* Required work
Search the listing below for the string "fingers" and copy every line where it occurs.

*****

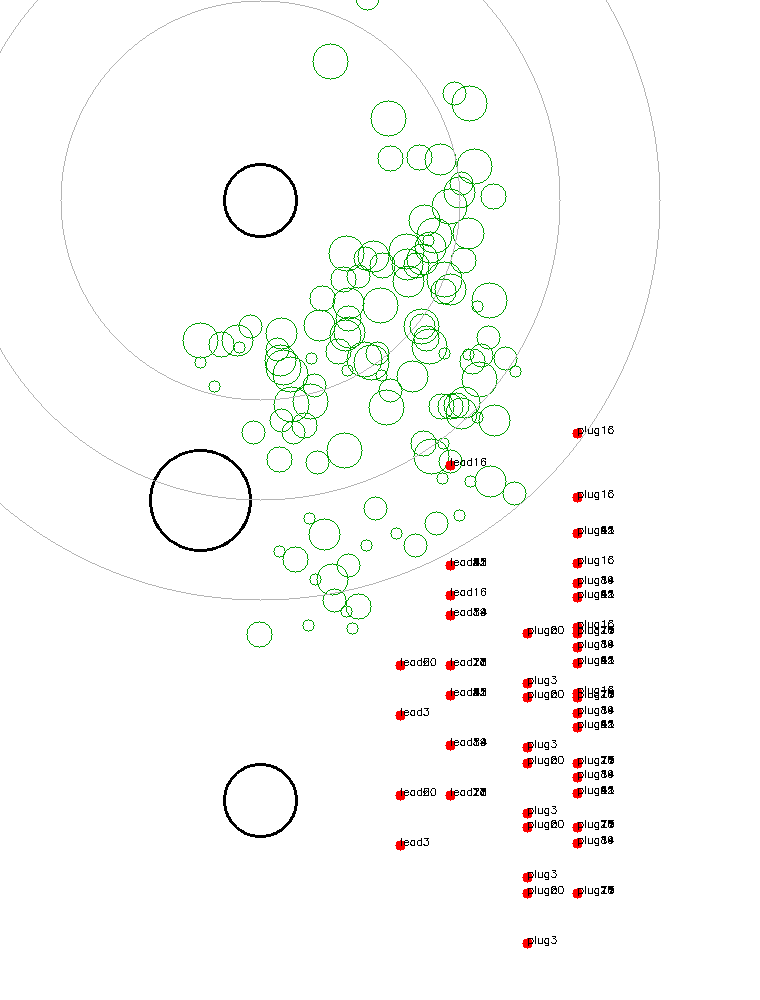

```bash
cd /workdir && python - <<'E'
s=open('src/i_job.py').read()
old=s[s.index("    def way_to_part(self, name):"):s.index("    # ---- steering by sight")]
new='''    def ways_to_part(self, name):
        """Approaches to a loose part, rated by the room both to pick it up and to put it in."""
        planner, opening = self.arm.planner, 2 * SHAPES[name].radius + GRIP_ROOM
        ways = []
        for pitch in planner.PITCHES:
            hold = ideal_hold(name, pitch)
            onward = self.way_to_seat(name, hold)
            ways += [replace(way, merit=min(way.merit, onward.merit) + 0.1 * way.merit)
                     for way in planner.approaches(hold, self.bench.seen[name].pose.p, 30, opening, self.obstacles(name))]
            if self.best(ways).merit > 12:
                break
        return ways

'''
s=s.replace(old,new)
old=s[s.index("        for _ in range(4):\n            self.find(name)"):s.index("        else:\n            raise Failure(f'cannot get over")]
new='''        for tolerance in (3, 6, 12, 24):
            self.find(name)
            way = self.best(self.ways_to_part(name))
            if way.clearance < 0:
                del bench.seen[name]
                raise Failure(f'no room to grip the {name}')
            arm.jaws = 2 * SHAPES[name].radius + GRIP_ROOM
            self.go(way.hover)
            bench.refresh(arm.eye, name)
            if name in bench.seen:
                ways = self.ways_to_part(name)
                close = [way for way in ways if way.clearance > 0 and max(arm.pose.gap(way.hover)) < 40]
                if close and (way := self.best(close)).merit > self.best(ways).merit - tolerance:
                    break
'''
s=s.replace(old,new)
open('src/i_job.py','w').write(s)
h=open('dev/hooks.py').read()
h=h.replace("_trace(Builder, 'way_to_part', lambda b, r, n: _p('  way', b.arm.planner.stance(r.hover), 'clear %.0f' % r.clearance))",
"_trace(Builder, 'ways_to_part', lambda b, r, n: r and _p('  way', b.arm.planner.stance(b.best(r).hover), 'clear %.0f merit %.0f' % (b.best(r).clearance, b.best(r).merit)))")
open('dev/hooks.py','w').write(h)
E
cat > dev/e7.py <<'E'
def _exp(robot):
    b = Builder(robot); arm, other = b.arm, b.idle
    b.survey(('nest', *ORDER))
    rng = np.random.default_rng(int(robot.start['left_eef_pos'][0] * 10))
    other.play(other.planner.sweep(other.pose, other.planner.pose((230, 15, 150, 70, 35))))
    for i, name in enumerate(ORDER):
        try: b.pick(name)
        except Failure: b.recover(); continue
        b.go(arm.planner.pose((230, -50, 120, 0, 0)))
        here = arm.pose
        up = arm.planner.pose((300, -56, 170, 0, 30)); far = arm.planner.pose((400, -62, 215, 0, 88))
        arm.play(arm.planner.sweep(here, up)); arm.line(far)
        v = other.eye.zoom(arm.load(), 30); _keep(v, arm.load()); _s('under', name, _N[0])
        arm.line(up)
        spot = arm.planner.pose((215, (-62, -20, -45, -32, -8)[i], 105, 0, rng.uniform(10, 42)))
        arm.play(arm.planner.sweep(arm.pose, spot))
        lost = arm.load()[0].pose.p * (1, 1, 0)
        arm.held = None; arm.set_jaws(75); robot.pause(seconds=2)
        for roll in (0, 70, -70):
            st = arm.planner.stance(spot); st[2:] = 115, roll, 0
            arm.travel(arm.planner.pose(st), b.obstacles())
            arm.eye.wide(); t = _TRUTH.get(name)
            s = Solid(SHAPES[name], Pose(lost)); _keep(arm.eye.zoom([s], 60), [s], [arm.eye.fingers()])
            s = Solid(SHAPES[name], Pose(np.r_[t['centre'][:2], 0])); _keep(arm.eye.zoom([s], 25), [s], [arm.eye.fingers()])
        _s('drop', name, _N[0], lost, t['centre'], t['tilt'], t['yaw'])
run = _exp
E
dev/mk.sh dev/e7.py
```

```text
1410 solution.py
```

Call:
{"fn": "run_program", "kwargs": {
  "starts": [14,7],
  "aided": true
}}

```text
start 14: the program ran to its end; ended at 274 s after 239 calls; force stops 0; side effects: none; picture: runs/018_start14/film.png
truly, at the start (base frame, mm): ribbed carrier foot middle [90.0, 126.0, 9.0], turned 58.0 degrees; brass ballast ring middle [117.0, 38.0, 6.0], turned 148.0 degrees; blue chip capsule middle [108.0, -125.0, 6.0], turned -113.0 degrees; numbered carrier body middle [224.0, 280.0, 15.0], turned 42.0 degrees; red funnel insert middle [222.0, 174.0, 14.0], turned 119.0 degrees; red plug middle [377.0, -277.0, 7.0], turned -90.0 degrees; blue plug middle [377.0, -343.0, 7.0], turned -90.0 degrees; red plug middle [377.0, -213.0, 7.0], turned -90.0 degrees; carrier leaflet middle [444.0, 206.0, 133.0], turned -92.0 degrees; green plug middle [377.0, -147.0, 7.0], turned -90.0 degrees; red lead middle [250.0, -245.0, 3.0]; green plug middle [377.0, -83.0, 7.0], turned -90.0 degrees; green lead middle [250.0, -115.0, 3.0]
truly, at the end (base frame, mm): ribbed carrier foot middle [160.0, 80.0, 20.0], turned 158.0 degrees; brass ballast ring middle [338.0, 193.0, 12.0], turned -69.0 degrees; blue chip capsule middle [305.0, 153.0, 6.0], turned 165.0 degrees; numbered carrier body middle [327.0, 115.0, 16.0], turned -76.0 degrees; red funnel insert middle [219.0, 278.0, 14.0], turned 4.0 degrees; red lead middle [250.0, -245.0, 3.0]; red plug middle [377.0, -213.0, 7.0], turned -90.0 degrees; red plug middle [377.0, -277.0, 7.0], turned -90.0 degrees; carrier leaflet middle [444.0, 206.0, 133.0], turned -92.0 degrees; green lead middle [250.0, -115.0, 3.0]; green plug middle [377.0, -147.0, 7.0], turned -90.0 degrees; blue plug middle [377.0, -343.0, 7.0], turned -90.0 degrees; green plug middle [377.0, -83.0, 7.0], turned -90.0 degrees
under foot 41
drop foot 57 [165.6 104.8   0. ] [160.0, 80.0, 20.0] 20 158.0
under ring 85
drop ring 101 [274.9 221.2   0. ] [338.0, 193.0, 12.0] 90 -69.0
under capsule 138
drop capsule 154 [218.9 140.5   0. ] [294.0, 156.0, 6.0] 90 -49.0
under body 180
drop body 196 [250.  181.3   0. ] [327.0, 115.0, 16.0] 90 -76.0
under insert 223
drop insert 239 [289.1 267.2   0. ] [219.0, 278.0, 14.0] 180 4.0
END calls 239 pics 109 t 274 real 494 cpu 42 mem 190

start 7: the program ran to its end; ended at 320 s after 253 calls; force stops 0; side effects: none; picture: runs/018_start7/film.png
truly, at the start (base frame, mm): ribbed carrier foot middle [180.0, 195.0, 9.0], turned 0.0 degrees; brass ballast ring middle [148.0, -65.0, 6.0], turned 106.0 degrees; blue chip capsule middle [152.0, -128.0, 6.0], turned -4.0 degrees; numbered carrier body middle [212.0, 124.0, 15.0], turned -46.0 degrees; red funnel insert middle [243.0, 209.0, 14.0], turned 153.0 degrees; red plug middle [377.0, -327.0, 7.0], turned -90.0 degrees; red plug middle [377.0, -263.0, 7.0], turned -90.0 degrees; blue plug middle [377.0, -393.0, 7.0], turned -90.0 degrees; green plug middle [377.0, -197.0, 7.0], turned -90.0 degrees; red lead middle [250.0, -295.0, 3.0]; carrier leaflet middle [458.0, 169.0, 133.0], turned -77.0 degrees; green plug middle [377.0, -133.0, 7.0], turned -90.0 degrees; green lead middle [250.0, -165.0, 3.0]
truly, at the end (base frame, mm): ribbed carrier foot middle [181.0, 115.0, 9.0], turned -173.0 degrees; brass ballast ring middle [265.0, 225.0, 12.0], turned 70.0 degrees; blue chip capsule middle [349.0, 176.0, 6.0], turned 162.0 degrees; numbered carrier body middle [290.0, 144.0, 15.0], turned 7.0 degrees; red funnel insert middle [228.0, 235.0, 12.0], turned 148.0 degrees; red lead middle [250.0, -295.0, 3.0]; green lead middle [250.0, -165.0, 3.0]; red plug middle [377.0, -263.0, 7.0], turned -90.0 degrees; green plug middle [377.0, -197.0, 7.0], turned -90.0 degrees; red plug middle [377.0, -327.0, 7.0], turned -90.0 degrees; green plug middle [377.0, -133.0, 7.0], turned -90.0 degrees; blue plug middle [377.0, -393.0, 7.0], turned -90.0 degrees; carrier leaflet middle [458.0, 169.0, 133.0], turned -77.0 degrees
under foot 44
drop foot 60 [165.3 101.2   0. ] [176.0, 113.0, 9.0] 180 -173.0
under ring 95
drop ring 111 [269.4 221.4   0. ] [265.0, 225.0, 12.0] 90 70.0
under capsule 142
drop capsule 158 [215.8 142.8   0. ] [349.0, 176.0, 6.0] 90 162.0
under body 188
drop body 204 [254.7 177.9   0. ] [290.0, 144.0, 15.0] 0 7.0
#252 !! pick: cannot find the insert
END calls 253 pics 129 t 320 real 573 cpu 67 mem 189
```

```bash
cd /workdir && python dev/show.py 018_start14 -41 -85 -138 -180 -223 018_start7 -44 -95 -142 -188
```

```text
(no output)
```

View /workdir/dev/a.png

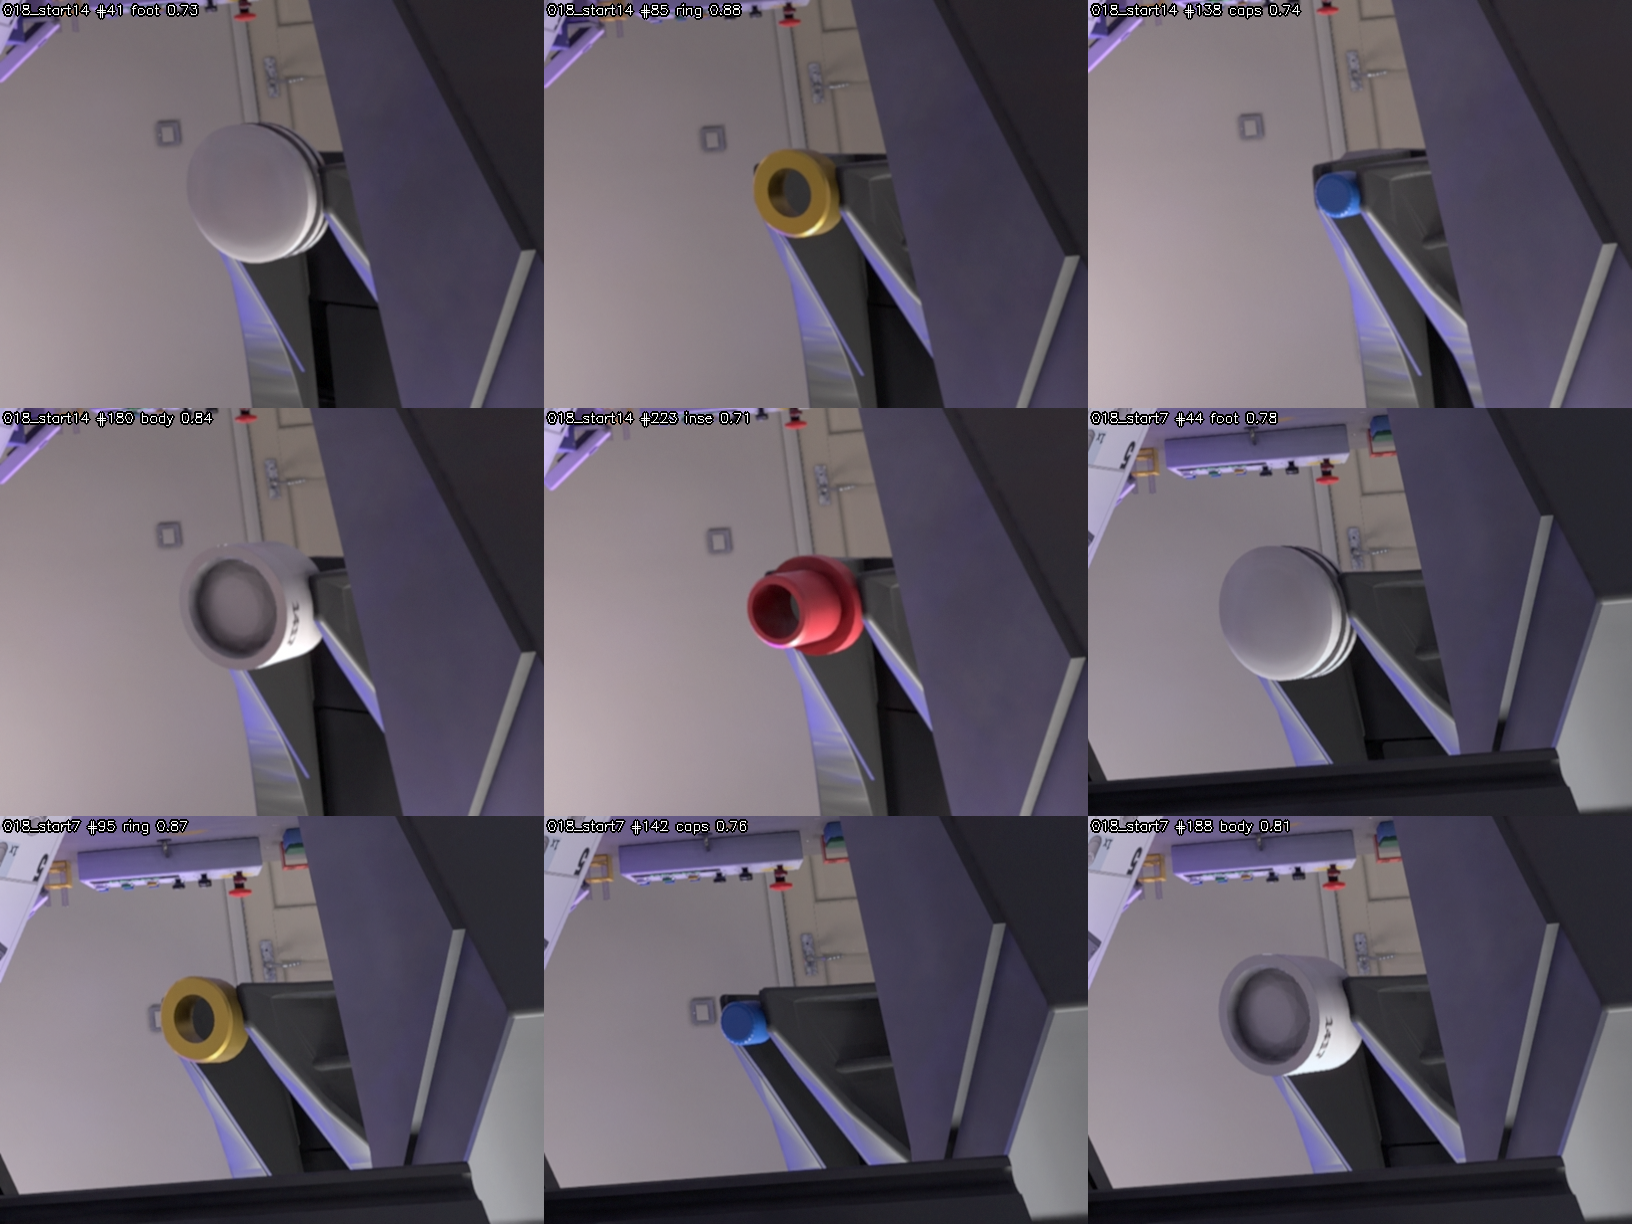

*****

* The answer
            s = Solid(SHAPES[name], Pose(lost)); _keep(arm.eye.zoom([s], 60), [s], [arm.eye.fingers()])
            s = Solid(SHAPES[name], Pose(np.r_[t['centre'][:2], 0])); _keep(arm.eye.zoom([s], 25), [s], [arm.eye.fingers()])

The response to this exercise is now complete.